Norwegian teacher, editor, missionary, and humanitarian (1841–1918)

Anna Henriette "Jette" Pauss (2 April 1841 – 4 April 1918), , was a Norwegian teacher, editor, girls' education pioneer, estate owner, and humanitarian and missionary leader. With her husband Bernhard Pauss, she was a major figure in advancing girls' education in Norway in the 19th and early 20th centuries. She was editor-in-chief of Santalen from 1907 to 1912, the first woman to be editor of a nationwide publication that was not specifically focused on women's issues. (Note: Henriette Pauss had assisted her husband Bernhard Pauss in editing Santalen from its beginning in 1883 and, upon his death in 1907, took over as editor-in-chief, with Ivar Holsvik as editorial secretary. Thus, she became the first woman editor of a nationwide publication that was not specifically focused on women's issues.
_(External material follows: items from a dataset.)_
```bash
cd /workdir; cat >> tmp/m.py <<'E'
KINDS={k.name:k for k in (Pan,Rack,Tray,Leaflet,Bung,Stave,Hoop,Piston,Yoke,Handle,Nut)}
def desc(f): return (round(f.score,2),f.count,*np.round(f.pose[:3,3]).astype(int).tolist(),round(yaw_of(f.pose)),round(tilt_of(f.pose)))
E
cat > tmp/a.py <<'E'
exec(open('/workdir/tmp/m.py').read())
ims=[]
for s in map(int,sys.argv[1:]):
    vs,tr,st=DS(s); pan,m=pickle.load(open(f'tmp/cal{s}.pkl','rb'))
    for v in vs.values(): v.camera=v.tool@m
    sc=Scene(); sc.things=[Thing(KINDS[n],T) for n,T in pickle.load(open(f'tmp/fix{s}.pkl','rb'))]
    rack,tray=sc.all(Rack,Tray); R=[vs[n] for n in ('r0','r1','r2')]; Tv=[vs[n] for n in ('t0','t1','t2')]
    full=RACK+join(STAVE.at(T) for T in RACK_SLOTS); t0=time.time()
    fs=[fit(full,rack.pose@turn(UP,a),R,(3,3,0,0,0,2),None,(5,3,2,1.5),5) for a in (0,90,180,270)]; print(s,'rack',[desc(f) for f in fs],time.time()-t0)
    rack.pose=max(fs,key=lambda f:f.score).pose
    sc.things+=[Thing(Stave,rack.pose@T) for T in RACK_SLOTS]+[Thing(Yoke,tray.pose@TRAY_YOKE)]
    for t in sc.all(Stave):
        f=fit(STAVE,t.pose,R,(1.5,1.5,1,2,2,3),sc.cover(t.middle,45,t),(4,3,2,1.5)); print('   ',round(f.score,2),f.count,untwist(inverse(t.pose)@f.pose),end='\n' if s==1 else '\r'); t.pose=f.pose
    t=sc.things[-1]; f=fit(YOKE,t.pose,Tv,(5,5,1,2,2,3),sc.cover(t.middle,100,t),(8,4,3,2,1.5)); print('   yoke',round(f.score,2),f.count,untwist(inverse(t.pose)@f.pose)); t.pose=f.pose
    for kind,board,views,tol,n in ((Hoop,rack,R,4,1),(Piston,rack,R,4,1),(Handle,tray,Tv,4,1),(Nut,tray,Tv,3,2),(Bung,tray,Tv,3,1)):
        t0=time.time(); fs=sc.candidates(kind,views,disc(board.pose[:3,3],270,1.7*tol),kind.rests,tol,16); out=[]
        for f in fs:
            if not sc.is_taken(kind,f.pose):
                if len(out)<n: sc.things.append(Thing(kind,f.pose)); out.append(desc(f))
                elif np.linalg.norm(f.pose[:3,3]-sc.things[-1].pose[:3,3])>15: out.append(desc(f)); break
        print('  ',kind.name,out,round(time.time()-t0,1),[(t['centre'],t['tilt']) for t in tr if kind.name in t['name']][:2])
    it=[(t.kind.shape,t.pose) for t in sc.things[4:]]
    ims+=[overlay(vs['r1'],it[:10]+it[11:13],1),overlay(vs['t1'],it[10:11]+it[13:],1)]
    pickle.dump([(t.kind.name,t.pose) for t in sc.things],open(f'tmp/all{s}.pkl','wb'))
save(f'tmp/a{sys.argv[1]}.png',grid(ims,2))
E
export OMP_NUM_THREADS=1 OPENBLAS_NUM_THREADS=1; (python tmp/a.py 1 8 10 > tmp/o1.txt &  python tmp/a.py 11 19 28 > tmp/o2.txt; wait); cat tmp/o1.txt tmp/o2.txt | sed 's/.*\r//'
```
Her friend and close neighbor in her youth, Gina Krog, was the editor of the women's rights journal Nylænde from 1887. The women's magazine Urd was edited by Anna Bøe from 1897. Nanna With became the first woman newspaper editor in 1905, at the local paper Vesteraalens Avis.)

She was born at Frogner Manor and was the youngest daughter of the mining and timber magnate Benjamin Wegner and the banking heir, philanthropist and early women's rights pioneer Henriette Seyler, who was a co-owner of her family's bank, Berenberg Bank. Her parents moved to Norway in the early 1820s when her father became managing director and co-owner of Blaafarveværket, the country's largest mining company and industrial enterprise. She was a goddaughter of Countess Karen Wedel-Jarlsberg and Prime Minister Frederik Stang. Her grandfather was the Hamburg banker and politician Ludwig Erdwin Seyler and her great-grandfather was the theatre director Abel Seyler.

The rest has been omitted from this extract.